If $\sum{a_k}$ converges, then $\lim ka_k=0$.

Question

I want to prove the following statement:

Suppose that $\displaystyle\sum_{k=1}^{\infty}a_k$ converges, where $(a_k)_{k\in\mathbb{N}}\subseteq\mathbb{R}$ is monotone. Then $\displaystyle\lim_{k\to\infty}ka_k=0$.

I believe we have several cases.

For example, if $(a_k)_{k\in\mathbb{N}}$ is monotone increasing and there exists $k$ such that $a_k>0$, then obviously $\displaystyle\sum_{k=1}^{\infty}a_k$ is not convergent.

Then, we could conclude that if some $a_k>0$ then we can suppose that $(a_k)_{k\in\mathbb{N}}$ is monotone decreasing. By the same argument, we can conclude that if some $a_k<0$ then $(a_k)_{k\in\mathbb{N}}$ must be monotone increasing.

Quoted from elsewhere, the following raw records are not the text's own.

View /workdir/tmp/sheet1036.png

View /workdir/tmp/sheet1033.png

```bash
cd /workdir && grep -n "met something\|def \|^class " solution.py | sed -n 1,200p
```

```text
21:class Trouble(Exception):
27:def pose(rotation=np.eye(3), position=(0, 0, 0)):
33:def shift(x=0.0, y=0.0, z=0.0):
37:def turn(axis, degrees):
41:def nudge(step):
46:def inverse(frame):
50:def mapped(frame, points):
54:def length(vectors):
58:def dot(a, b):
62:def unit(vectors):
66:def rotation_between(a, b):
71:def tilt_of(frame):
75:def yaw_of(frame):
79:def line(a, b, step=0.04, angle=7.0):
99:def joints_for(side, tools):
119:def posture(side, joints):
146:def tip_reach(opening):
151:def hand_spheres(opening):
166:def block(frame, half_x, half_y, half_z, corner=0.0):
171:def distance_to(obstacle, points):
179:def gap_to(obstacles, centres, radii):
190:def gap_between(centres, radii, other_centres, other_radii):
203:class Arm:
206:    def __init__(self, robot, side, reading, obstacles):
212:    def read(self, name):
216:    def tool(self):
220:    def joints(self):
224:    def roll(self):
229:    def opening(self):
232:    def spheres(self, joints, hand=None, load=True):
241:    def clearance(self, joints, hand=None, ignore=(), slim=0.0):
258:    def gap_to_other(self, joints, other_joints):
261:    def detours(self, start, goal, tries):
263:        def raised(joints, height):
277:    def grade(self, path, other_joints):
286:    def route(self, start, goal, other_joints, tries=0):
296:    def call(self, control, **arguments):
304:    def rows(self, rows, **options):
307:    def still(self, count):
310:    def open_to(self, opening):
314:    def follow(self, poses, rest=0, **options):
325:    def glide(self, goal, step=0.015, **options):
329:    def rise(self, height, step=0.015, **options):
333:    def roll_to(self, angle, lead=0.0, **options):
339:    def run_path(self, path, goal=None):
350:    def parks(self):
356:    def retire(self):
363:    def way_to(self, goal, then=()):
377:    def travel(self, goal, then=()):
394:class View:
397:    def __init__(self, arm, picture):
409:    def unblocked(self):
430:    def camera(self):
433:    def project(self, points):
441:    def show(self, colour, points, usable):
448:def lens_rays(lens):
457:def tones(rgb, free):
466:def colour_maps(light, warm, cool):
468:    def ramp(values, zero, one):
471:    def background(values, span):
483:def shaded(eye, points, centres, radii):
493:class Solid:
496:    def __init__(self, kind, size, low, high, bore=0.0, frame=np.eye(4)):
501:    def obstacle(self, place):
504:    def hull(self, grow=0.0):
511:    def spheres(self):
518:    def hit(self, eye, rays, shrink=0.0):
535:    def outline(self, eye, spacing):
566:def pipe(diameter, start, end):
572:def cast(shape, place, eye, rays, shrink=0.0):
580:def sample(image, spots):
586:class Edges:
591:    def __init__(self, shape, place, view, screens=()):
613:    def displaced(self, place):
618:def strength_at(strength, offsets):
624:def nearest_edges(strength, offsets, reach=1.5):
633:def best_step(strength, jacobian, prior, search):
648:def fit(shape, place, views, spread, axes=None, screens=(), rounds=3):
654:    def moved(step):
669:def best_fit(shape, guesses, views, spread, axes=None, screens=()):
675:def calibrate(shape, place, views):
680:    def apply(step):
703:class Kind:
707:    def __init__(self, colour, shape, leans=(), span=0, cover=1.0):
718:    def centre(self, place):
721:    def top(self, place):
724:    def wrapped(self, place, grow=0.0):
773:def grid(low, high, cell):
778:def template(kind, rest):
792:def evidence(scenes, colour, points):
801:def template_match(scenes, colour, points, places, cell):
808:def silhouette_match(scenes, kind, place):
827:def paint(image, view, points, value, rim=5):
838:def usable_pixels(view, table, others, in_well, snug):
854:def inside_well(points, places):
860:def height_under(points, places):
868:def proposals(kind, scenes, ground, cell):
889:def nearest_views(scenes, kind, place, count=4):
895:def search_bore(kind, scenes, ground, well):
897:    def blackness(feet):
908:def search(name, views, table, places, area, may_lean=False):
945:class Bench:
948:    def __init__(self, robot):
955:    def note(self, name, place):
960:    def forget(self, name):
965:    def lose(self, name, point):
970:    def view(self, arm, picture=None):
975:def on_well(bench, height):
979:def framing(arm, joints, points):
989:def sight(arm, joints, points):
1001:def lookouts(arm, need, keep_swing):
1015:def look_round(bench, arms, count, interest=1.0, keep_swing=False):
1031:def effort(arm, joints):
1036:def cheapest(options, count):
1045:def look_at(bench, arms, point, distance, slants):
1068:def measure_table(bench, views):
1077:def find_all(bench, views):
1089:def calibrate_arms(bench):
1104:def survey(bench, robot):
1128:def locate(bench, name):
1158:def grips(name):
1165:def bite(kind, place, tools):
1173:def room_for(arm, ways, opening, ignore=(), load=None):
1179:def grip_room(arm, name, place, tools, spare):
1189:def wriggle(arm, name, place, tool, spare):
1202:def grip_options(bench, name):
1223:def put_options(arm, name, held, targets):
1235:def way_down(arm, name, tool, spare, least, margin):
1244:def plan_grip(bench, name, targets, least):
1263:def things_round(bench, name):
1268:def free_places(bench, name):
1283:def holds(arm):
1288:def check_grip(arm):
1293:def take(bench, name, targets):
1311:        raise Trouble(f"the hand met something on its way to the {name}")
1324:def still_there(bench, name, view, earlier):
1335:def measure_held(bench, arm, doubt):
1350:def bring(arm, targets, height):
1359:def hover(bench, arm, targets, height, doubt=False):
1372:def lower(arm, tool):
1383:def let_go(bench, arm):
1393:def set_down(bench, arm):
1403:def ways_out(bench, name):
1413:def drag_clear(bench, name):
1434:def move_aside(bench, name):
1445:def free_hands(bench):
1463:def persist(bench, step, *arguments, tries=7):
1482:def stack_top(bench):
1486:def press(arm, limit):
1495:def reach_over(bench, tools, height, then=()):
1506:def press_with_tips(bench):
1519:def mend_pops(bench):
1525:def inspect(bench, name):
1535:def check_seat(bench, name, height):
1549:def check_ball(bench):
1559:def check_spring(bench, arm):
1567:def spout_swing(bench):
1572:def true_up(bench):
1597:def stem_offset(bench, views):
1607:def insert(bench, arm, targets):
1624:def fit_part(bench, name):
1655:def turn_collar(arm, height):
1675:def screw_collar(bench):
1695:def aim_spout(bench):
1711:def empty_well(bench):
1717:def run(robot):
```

So, I believe we only need to take care of the case where $a_k\ge 0$ for each $k\in\mathbb{N}$ and $(a_k)_{k\in\mathbb{N}}$ is monotone decreasing (the other case would be symmetric). Any hint to prove this? I have been thinking a lot ot time...

Thanks.

Answer 1

Suppose $\{a_n\}$ monotone decreasing, with $a_n \geq 0$. By the Chauchy's Criterion for convergence there exists $n_0 \in \mathbb{N}$ such that for $n+1 > n_0$ we have

$$\frac{2n \ a_{2n}}{2} = n\ a_{2n} \leq \sum_{j=n+1}^{2n} a_{2n} \leq \sum_{j=n+1}^{2n} a_{j} < \epsilon$$

Then $\lim 2n \ a_{2n} = 0 $. Now let's show that the odd part is also zero. We have that $a_{2n+1} \leq a_{2n}$ then

$$0 < (2n+1)a_{2n+1} \leq 2n\ a_{2n} + a_{2n}$$

Using the squeeze theorem we have that $\lim (2n+1)a_{2n+1} = 0$. Now as the limit of both odd and even subsequences of $\{na_n\}$ is zero then we have the result.